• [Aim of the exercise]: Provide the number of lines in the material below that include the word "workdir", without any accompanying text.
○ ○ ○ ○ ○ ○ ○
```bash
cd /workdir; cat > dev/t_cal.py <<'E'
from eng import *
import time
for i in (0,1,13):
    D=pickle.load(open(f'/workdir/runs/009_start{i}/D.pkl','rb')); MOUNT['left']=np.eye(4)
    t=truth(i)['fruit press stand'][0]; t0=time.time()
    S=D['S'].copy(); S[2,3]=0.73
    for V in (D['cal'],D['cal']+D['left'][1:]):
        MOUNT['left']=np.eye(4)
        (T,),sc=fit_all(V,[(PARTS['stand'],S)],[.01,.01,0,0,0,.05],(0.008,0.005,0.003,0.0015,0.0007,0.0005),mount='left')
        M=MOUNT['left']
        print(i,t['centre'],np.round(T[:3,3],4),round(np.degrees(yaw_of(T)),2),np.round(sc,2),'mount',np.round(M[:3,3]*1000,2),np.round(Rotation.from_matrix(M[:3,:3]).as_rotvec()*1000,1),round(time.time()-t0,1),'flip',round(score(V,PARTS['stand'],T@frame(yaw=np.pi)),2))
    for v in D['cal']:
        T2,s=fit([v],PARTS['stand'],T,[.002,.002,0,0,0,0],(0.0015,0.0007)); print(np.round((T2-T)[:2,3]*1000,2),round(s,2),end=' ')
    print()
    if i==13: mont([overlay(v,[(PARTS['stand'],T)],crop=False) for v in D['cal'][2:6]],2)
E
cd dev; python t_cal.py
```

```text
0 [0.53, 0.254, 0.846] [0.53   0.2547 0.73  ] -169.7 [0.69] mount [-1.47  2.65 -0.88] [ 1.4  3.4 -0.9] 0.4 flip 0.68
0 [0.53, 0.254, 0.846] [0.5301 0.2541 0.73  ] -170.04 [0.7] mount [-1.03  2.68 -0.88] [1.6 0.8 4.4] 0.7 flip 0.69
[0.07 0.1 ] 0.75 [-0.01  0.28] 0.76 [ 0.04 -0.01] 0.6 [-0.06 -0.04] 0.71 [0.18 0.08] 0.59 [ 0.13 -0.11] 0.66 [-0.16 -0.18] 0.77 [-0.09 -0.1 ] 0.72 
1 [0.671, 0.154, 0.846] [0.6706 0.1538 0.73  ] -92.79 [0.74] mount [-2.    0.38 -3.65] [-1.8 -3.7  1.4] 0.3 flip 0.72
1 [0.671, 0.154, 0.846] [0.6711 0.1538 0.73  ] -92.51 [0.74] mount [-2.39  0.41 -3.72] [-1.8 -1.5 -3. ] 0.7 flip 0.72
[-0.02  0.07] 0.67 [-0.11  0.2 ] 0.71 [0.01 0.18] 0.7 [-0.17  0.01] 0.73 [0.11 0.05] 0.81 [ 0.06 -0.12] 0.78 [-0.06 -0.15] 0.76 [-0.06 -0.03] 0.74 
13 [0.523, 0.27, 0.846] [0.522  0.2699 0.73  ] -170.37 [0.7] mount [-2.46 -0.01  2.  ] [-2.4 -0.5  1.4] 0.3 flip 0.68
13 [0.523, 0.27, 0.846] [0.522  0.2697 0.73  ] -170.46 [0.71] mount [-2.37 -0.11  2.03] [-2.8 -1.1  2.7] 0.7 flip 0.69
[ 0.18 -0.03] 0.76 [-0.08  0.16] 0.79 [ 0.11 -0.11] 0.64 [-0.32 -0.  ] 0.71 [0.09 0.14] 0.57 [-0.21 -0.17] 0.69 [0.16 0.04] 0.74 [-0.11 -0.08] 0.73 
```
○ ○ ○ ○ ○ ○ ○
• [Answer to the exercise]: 2